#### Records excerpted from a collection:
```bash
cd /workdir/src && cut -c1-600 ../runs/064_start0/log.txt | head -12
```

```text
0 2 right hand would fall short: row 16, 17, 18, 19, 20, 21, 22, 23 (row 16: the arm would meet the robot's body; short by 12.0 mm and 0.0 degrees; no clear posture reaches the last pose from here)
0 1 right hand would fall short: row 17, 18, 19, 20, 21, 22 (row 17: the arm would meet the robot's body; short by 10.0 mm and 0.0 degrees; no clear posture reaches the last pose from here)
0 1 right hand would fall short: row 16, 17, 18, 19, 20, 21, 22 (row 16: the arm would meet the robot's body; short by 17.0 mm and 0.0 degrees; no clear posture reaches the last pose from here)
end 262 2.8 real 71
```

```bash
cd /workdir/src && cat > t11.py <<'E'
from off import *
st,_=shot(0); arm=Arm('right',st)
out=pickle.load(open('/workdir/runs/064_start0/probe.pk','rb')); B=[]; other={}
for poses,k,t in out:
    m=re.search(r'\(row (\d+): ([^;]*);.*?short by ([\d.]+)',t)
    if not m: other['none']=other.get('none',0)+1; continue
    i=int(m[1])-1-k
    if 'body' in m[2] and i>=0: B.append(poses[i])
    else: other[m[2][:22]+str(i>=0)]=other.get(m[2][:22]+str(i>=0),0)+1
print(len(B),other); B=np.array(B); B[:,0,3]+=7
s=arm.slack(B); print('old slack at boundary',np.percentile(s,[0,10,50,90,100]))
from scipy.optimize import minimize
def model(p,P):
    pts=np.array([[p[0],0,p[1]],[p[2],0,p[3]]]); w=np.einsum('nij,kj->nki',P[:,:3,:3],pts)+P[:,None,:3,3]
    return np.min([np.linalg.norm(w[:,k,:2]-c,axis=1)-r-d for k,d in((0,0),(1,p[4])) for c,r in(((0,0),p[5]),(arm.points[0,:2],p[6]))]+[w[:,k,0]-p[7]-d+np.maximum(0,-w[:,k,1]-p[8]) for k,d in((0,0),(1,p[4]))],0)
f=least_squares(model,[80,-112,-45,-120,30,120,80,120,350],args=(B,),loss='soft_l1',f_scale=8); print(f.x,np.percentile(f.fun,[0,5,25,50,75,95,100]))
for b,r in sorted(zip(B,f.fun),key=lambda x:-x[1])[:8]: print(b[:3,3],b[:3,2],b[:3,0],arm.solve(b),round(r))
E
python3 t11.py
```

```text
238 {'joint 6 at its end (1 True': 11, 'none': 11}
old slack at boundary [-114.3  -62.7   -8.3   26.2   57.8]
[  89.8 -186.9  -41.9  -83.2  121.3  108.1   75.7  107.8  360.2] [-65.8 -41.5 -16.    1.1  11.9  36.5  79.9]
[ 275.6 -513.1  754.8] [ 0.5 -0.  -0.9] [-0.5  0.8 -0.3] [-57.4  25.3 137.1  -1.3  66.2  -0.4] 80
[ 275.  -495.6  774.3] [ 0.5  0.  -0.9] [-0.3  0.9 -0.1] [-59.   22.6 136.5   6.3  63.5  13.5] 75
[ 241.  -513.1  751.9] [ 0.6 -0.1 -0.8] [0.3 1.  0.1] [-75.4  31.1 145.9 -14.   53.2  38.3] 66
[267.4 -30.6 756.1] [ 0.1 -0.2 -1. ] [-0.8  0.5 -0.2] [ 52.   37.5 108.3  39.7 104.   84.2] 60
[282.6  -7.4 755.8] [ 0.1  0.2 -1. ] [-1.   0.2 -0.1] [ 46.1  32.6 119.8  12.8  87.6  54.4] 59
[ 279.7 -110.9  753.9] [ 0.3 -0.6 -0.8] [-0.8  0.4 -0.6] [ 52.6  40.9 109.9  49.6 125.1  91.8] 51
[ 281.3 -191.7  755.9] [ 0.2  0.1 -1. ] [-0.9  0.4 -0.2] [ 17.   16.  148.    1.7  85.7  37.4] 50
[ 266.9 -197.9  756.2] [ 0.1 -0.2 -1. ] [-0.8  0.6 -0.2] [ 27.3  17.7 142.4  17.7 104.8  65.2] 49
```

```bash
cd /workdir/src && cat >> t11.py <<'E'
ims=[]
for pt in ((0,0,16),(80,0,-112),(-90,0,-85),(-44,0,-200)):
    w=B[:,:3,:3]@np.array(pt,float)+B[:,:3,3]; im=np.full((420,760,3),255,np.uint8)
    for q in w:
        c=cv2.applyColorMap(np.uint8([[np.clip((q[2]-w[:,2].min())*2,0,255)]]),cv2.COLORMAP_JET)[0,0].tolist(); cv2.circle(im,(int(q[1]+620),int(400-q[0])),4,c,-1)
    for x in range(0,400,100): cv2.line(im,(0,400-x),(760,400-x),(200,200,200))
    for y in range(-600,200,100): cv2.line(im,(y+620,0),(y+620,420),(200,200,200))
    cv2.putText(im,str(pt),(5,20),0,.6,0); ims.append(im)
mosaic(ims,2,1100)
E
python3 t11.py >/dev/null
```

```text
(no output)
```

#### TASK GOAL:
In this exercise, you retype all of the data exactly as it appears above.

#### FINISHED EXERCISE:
```bash
cd /workdir/src && cut -c1-600 ../runs/064_start0/log.txt | head -12
```

```text
0 2 right hand would fall short: row 16, 17, 18, 19, 20, 21, 22, 23 (row 16: the arm would meet the robot's body; short by 12.0 mm and 0.0 degrees; no clear posture reaches the last pose from here)
0 1 right hand would fall short: row 17, 18, 19, 20, 21, 22 (row 17: the arm would meet the robot's body; short by 10.0 mm and 0.0 degrees; no clear posture reaches the last pose from here)
0 1 right hand would fall short: row 16, 17, 18, 19, 20, 21, 22 (row 16: the arm would meet the robot's body; short by 17.0 mm and 0.0 degrees; no clear posture reaches the last pose from here)
end 262 2.8 real 71
```

```bash
cd /workdir/src && cat > t11.py <<'E'
from off import *
st,_=shot(0); arm=Arm('right',st)
out=pickle.load(open('/workdir/runs/064_start0/probe.pk','rb')); B=[]; other={}
for poses,k,t in out:
    m=re.search(r'\(row (\d+): ([^;]*);.*?short by ([\d.]+)',t)
    if not m: other['none']=other.get('none',0)+1; continue
    i=int(m[1])-1-k
    if 'body' in m[2] and i>=0: B.append(poses[i])
    else: other[m[2][:22]+str(i>=0)]=other.get(m[2][:22]+str(i>=0),0)+1
print(len(B),other); B=np.array(B); B[:,0,3]+=7
s=arm.slack(B); print('old slack at boundary',np.percentile(s,[0,10,50,90,100]))
from scipy.optimize import minimize
def model(p,P):
    pts=np.array([[p[0],0,p[1]],[p[2],0,p[3]]]); w=np.einsum('nij,kj->nki',P[:,:3,:3],pts)+P[:,None,:3,3]
    return np.min([np.linalg.norm(w[:,k,:2]-c,axis=1)-r-d for k,d in((0,0),(1,p[4])) for c,r in(((0,0),p[5]),(arm.points[0,:2],p[6]))]+[w[:,k,0]-p[7]-d+np.maximum(0,-w[:,k,1]-p[8]) for k,d in((0,0),(1,p[4]))],0)
f=least_squares(model,[80,-112,-45,-120,30,120,80,120,350],args=(B,),loss='soft_l1',f_scale=8); print(f.x,np.percentile(f.fun,[0,5,25,50,75,95,100]))
for b,r in sorted(zip(B,f.fun),key=lambda x:-x[1])[:8]: print(b[:3,3],b[:3,2],b[:3,0],arm.solve(b),round(r))
E
python3 t11.py
```

```text
238 {'joint 6 at its end (1 True': 11, 'none': 11}
old slack at boundary [-114.3  -62.7   -8.3   26.2   57.8]
[  89.8 -186.9  -41.9  -83.2  121.3  108.1   75.7  107.8  360.2] [-65.8 -41.5 -16.    1.1  11.9  36.5  79.9]
[ 275.6 -513.1  754.8] [ 0.5 -0.  -0.9] [-0.5  0.8 -0.3] [-57.4  25.3 137.1  -1.3  66.2  -0.4] 80
[ 275.  -495.6  774.3] [ 0.5  0.  -0.9] [-0.3  0.9 -0.1] [-59.   22.6 136.5   6.3  63.5  13.5] 75
[ 241.  -513.1  751.9] [ 0.6 -0.1 -0.8] [0.3 1.  0.1] [-75.4  31.1 145.9 -14.   53.2  38.3] 66
[267.4 -30.6 756.1] [ 0.1 -0.2 -1. ] [-0.8  0.5 -0.2] [ 52.   37.5 108.3  39.7 104.   84.2] 60
[282.6  -7.4 755.8] [ 0.1  0.2 -1. ] [-1.   0.2 -0.1] [ 46.1  32.6 119.8  12.8  87.6  54.4] 59
[ 279.7 -110.9  753.9] [ 0.3 -0.6 -0.8] [-0.8  0.4 -0.6] [ 52.6  40.9 109.9  49.6 125.1  91.8] 51
[ 281.3 -191.7  755.9] [ 0.2  0.1 -1. ] [-0.9  0.4 -0.2] [ 17.   16.  148.    1.7  85.7  37.4] 50
[ 266.9 -197.9  756.2] [ 0.1 -0.2 -1. ] [-0.8  0.6 -0.2] [ 27.3  17.7 142.4  17.7 104.8  65.2] 49
```

```bash
cd /workdir/src && cat >> t11.py <<'E'
ims=[]
for pt in ((0,0,16),(80,0,-112),(-90,0,-85),(-44,0,-200)):
    w=B[:,:3,:3]@np.array(pt,float)+B[:,:3,3]; im=np.full((420,760,3),255,np.uint8)
    for q in w:
        c=cv2.applyColorMap(np.uint8([[np.clip((q[2]-w[:,2].min())*2,0,255)]]),cv2.COLORMAP_JET)[0,0].tolist(); cv2.circle(im,(int(q[1]+620),int(400-q[0])),4,c,-1)
    for x in range(0,400,100): cv2.line(im,(0,400-x),(760,400-x),(200,200,200))
    for y in range(-600,200,100): cv2.line(im,(y+620,0),(y+620,420),(200,200,200))
    cv2.putText(im,str(pt),(5,20),0,.6,0); ims.append(im)
mosaic(ims,2,1100)
E
python3 t11.py >/dev/null
```

```text
(no output)
```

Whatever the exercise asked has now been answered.